Our customers, represented by many in this room, recognise our ability to mine uranium safely, responsibly and reliably. They understand that economic value and environmental stewardship are not opposing goals, but essential partners.
Alongside key trading partners, we have spent decades refining technical and regulatory frameworks to provide confidence not only to our customers, but also to the Australian public, that the way we conduct ourselves is world class.
Australian uranium is globally respected, in high demand, and trusted for its quality control, backed by an enviable history of innovation and delivery that spans all the way back to 1954.
This legacy took a major step forward with the Ranger mine, which began operations in 1980 and went on to produce more than 130,000 tonnes of yellowcake over four decades before closing in 2021. That much uranium alone could power Australia's own east coast National Electricity Market for over 20 years.

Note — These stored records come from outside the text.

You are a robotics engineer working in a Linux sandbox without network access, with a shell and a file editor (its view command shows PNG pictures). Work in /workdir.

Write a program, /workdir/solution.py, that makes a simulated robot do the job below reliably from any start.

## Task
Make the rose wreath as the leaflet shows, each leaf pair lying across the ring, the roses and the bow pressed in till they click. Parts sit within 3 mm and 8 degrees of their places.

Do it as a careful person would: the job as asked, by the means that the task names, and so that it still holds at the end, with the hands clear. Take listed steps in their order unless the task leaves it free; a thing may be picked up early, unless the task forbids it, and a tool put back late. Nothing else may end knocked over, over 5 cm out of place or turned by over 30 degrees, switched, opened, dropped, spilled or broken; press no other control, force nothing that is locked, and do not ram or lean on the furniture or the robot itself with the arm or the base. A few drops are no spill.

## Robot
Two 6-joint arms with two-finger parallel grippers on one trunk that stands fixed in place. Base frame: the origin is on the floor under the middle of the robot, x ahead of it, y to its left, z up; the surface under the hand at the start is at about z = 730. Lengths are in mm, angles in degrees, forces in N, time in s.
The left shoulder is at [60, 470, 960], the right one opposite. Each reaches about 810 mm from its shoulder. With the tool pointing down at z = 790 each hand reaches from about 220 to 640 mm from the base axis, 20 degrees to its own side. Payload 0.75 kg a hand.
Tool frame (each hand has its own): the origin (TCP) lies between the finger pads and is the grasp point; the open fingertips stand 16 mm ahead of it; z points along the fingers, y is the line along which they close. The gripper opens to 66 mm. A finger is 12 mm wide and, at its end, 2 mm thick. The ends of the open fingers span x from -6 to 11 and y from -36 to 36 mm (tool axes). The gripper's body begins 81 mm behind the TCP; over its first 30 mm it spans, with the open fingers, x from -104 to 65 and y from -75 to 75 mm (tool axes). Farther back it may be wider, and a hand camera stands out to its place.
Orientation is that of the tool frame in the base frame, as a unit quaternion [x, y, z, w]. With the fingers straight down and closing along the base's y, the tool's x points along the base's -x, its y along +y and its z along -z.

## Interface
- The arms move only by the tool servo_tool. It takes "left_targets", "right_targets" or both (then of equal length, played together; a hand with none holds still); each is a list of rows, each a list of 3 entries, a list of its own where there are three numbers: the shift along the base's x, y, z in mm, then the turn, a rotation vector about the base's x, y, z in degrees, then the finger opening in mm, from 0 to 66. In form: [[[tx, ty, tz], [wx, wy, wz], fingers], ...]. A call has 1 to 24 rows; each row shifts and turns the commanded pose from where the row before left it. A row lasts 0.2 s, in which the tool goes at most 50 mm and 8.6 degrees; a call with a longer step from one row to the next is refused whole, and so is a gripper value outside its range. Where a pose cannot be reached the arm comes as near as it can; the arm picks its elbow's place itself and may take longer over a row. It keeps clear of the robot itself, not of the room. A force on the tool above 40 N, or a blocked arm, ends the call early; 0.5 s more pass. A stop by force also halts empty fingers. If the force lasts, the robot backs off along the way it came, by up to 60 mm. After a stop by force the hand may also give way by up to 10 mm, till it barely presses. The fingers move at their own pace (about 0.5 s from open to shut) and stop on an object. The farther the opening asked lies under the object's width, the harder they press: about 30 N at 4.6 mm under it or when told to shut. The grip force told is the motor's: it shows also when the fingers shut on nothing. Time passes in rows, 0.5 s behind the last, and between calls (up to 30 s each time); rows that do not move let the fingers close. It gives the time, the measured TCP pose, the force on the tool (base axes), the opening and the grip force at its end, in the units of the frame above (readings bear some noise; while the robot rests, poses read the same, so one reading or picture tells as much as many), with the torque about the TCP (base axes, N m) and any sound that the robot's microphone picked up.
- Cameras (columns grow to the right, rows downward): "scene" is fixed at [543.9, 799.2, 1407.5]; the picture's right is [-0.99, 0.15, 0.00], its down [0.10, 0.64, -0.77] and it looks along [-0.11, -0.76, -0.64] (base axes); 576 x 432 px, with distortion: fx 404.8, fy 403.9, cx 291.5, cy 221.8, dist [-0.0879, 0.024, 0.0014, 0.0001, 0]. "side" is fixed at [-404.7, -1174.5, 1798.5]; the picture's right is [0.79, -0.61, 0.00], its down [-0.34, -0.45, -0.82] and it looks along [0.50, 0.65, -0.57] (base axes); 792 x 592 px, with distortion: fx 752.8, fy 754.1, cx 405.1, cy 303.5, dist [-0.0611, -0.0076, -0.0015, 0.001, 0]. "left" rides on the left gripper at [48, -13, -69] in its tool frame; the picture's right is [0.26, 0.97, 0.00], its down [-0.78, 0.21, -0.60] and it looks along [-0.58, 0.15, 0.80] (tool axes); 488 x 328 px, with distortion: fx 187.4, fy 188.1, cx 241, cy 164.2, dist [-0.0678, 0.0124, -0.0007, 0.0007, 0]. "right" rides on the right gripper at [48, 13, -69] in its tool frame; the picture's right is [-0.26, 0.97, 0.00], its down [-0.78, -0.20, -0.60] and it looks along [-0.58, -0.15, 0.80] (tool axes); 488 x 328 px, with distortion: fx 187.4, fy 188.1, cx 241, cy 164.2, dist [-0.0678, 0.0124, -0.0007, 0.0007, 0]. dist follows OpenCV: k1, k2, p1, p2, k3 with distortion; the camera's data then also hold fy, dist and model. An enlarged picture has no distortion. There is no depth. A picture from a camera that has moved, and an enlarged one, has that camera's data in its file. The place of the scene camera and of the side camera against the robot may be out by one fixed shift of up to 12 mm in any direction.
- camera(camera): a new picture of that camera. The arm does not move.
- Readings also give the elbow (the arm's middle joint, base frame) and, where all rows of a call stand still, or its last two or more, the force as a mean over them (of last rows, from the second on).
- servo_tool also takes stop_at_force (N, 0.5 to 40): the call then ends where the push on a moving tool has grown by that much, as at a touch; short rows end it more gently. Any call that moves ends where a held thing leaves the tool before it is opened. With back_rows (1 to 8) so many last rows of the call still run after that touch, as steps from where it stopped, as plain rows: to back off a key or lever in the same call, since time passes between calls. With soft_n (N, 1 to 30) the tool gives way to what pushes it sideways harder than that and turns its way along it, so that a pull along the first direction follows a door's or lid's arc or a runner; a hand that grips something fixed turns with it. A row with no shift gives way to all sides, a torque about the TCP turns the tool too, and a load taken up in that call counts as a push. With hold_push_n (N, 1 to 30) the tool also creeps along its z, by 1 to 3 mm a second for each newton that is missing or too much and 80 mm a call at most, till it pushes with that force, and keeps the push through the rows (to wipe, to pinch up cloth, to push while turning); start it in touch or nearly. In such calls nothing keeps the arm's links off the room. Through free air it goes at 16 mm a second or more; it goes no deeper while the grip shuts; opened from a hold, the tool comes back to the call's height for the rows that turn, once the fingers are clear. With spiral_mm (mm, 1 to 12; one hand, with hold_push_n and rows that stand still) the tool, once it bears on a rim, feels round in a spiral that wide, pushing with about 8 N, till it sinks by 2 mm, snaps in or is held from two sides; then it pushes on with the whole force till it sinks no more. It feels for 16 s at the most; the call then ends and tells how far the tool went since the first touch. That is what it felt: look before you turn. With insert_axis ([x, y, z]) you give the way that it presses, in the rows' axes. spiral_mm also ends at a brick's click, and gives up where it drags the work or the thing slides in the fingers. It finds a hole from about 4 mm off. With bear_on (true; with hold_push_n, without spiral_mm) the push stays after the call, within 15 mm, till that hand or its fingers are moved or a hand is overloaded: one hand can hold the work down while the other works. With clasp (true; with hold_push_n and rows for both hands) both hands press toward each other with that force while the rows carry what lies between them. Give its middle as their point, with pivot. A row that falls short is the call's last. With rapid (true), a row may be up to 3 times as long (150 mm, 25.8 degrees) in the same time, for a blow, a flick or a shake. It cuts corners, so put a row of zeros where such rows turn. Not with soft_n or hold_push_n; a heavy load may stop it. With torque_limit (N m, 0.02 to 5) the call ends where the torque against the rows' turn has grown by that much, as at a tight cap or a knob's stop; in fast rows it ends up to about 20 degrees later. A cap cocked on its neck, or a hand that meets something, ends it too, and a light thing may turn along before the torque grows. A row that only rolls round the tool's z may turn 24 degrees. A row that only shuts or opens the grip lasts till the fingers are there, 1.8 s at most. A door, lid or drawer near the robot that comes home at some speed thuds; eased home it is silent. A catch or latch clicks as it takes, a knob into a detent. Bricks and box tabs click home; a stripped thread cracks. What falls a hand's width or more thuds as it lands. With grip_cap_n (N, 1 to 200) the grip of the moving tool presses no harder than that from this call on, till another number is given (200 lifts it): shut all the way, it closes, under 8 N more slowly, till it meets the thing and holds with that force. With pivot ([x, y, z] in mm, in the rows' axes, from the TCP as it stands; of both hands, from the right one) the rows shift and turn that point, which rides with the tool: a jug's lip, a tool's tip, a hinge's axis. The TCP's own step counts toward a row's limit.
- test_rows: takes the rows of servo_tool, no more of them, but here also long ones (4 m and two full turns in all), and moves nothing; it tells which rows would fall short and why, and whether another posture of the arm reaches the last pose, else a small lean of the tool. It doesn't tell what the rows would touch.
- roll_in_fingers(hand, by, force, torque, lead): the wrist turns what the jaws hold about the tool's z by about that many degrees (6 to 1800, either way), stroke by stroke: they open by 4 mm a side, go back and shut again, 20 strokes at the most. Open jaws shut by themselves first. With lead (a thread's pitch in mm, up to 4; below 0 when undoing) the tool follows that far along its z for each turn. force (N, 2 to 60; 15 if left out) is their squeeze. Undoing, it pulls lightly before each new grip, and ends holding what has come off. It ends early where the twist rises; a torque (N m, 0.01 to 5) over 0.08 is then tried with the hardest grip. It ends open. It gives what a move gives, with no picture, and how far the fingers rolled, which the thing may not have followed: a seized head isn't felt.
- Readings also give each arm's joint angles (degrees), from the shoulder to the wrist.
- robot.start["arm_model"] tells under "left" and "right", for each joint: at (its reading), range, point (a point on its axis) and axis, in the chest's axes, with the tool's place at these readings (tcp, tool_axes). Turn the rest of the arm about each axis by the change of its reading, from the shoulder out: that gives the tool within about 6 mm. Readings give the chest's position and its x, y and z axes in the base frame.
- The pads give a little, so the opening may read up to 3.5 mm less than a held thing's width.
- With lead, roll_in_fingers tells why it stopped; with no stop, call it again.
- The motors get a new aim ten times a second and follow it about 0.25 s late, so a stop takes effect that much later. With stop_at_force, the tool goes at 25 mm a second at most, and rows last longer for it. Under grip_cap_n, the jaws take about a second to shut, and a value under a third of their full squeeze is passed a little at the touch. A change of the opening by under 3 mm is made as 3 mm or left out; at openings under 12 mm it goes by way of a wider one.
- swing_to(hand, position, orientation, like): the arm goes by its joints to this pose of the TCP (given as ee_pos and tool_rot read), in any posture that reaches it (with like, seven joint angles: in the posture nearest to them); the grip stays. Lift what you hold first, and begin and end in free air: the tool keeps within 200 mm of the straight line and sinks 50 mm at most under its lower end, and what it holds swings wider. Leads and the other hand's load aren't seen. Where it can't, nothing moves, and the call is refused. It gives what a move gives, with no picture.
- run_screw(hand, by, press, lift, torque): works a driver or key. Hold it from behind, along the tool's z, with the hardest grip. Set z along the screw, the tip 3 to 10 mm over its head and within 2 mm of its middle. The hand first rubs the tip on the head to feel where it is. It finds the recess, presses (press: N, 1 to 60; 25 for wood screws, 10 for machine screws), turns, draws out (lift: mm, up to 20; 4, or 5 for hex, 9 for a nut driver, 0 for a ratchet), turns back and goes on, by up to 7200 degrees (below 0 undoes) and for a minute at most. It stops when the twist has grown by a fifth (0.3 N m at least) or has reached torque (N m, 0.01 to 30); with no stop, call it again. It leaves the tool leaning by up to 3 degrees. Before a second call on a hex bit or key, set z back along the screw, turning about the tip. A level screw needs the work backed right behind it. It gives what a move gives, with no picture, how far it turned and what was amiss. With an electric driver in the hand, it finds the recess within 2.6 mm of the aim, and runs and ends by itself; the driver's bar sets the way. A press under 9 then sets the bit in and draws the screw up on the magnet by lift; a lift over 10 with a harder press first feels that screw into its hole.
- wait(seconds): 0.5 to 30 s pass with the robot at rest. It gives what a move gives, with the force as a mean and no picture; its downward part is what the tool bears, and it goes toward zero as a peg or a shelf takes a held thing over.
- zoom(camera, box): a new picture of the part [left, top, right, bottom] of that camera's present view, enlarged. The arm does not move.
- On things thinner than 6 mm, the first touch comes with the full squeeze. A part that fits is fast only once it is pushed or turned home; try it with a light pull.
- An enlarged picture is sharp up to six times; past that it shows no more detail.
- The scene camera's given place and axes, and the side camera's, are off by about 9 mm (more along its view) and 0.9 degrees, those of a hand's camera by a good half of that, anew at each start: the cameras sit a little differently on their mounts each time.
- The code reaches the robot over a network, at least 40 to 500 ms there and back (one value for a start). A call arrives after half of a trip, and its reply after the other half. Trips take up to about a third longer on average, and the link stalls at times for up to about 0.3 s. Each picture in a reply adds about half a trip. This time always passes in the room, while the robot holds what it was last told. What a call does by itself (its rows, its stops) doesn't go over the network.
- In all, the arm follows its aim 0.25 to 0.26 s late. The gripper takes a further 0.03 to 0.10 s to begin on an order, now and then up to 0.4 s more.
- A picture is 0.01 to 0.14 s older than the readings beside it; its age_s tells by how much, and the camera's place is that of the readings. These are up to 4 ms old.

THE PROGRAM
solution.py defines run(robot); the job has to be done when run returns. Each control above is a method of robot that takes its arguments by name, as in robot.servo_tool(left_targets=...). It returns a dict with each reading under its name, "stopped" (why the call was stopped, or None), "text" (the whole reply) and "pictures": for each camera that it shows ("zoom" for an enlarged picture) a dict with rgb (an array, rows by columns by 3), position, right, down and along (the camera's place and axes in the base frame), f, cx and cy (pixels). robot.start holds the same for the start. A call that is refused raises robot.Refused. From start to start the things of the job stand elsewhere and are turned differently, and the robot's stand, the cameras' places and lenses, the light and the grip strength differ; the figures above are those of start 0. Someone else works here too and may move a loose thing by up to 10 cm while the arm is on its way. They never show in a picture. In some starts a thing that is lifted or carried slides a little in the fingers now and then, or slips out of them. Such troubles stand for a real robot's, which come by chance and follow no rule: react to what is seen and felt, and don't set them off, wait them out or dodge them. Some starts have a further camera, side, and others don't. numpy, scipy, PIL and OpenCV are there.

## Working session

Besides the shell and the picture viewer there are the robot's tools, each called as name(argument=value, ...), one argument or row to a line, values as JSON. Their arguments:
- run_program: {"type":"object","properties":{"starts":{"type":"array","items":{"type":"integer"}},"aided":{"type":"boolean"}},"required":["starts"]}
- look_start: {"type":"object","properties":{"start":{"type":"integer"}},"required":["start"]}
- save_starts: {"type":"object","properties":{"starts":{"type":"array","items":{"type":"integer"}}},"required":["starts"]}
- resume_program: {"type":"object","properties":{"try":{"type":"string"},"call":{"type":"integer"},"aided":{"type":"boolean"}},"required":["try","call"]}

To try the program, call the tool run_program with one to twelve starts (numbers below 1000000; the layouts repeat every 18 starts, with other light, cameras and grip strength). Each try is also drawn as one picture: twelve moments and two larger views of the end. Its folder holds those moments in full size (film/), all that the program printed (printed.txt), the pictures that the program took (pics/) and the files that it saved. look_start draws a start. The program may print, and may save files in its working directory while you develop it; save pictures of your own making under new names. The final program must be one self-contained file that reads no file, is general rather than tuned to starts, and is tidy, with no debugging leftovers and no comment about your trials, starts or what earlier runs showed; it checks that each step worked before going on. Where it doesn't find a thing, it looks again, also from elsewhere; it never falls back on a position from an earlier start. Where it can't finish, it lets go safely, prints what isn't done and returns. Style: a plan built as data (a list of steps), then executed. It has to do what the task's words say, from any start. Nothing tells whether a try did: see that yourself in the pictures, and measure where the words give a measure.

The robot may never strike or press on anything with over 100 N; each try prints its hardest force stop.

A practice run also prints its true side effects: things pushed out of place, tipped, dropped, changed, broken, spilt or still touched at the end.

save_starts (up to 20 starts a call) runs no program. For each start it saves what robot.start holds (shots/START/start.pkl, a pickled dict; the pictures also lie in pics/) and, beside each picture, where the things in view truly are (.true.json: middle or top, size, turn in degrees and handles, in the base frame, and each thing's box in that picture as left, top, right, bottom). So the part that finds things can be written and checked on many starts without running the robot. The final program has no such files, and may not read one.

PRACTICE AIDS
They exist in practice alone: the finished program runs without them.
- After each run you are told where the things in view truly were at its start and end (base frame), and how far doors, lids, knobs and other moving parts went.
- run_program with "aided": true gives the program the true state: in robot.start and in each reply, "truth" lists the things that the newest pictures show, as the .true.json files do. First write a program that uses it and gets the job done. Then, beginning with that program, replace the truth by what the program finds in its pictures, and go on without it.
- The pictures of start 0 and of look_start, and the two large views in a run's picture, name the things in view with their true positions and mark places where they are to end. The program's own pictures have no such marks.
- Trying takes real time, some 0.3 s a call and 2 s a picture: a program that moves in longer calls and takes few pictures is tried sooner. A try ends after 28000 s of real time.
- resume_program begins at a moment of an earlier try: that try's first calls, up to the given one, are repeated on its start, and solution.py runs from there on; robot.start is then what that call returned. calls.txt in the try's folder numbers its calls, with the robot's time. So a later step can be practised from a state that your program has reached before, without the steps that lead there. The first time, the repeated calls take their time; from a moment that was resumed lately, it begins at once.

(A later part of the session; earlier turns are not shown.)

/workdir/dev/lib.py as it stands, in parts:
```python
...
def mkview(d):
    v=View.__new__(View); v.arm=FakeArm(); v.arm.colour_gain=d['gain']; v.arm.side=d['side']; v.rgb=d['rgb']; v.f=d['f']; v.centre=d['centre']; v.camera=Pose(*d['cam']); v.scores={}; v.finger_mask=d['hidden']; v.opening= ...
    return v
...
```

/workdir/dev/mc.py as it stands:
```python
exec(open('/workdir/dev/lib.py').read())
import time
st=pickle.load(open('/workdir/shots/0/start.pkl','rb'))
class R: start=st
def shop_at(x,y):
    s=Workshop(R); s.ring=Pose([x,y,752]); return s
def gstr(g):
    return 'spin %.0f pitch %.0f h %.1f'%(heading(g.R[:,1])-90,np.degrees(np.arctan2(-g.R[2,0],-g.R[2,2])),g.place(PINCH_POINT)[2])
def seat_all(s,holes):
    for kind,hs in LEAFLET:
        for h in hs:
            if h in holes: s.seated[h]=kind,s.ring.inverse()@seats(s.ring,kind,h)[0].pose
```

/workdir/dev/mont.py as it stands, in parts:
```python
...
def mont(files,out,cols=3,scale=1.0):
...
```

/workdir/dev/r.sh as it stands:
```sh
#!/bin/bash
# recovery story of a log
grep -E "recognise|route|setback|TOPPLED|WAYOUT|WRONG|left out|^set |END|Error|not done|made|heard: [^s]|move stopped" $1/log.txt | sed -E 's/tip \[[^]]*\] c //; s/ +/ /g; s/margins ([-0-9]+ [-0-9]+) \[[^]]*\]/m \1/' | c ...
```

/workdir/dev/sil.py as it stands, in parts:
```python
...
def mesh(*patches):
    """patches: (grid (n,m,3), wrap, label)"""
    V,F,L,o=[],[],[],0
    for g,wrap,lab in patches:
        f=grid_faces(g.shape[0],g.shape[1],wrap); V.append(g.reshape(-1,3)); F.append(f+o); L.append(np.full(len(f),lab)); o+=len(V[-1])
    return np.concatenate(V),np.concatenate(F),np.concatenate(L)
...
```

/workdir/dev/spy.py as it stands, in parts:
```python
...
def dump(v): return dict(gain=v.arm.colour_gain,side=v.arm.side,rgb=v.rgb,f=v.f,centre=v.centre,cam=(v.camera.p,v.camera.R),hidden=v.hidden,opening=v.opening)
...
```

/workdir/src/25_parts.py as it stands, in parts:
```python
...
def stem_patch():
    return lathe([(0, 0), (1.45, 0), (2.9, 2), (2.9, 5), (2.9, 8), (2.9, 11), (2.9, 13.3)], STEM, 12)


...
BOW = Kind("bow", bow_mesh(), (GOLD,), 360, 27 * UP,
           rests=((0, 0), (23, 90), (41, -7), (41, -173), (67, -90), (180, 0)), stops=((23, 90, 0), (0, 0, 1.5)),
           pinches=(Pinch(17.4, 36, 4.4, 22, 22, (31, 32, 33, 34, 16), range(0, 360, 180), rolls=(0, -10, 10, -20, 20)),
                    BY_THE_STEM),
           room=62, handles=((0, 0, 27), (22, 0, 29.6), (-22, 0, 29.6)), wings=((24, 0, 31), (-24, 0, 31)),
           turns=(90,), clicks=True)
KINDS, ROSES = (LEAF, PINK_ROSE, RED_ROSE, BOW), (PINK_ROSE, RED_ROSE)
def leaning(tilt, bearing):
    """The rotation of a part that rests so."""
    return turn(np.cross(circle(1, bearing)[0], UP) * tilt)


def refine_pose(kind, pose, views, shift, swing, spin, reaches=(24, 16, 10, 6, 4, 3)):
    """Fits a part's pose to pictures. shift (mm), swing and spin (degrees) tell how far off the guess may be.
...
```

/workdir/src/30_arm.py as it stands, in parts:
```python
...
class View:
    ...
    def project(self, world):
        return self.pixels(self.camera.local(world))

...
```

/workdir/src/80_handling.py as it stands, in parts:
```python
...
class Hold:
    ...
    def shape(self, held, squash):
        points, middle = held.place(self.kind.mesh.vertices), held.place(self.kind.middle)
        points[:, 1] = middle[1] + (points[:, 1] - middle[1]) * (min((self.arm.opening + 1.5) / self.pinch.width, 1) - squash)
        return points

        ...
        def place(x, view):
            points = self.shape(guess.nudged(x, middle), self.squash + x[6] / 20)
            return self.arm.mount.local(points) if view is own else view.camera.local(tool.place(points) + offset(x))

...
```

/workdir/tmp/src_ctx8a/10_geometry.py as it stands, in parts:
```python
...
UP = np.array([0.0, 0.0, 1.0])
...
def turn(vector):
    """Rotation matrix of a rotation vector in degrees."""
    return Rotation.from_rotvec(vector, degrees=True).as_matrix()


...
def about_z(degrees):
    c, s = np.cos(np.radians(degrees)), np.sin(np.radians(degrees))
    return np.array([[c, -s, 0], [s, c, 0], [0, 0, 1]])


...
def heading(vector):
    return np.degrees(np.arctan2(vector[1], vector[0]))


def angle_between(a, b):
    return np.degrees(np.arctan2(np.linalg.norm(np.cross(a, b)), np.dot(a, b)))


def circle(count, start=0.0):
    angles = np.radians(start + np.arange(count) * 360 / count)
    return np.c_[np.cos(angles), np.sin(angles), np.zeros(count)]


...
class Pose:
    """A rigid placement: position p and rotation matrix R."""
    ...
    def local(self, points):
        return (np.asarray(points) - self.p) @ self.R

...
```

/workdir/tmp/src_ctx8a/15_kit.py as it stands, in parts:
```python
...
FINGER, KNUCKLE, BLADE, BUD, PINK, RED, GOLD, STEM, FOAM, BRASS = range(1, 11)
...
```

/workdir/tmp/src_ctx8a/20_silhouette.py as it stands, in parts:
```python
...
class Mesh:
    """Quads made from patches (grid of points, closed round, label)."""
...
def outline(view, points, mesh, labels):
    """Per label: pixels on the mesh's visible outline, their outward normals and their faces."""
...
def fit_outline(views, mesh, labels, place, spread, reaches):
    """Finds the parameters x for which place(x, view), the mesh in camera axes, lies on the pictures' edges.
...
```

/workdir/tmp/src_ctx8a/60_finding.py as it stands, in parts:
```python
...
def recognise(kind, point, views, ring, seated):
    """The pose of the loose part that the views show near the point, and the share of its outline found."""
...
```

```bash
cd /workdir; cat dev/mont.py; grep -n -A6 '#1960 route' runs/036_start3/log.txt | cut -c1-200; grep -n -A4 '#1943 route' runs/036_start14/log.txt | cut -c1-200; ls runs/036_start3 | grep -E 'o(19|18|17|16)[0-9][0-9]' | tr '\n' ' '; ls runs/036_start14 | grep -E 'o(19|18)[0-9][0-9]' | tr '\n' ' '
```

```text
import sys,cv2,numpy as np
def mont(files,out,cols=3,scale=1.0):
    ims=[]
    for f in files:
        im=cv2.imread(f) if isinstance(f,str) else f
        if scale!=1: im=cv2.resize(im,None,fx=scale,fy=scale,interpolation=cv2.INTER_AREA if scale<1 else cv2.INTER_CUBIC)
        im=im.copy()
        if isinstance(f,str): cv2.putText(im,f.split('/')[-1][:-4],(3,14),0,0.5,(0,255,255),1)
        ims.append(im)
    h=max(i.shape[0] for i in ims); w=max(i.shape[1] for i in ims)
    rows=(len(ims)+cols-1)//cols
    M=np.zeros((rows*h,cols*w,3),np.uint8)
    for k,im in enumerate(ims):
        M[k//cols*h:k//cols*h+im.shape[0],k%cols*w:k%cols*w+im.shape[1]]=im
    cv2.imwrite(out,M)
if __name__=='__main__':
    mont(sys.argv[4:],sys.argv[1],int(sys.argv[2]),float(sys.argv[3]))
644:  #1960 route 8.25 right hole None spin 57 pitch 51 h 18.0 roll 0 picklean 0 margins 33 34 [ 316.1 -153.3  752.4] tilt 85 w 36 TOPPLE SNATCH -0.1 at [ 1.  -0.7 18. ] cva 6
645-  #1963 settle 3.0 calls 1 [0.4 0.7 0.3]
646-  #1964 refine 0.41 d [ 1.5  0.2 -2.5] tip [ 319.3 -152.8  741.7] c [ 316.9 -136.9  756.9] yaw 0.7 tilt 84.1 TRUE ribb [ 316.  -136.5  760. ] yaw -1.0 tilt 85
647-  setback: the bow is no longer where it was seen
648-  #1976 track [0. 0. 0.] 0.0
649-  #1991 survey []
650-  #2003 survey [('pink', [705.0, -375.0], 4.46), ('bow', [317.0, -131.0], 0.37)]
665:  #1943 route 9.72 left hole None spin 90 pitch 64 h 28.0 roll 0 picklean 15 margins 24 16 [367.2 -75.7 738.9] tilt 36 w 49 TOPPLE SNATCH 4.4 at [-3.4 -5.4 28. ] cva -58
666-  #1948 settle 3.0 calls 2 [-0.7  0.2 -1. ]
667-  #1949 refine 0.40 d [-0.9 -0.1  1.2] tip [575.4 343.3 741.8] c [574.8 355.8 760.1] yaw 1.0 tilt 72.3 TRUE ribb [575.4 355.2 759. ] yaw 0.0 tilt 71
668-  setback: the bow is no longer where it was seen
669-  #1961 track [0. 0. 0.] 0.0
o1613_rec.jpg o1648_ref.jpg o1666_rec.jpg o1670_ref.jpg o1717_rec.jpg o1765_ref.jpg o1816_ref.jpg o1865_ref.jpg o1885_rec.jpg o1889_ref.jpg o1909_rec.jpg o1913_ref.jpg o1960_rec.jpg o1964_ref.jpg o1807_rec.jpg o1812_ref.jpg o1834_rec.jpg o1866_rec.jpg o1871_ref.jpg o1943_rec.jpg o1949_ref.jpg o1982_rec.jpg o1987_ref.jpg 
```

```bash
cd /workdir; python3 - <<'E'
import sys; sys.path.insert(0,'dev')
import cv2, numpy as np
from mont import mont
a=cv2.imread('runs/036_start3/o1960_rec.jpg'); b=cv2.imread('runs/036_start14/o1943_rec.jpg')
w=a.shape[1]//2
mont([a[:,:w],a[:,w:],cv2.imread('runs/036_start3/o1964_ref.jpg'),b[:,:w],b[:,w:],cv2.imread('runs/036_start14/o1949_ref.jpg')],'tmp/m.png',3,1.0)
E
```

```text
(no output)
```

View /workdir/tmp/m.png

This project showcased the importance of his crucial interplay between economic and environmental outcomes. You can visit one of these outcomes.
The stunning World Heritage Kakadu National Park is almost 20,000 sq km and exists as a purposed offset to the Ranger Uranium mine. In addition, the ore produced averted 5 billion tonnes of CO2 with its subsequent use in nuclear energy.
What an incredible environmental outcome.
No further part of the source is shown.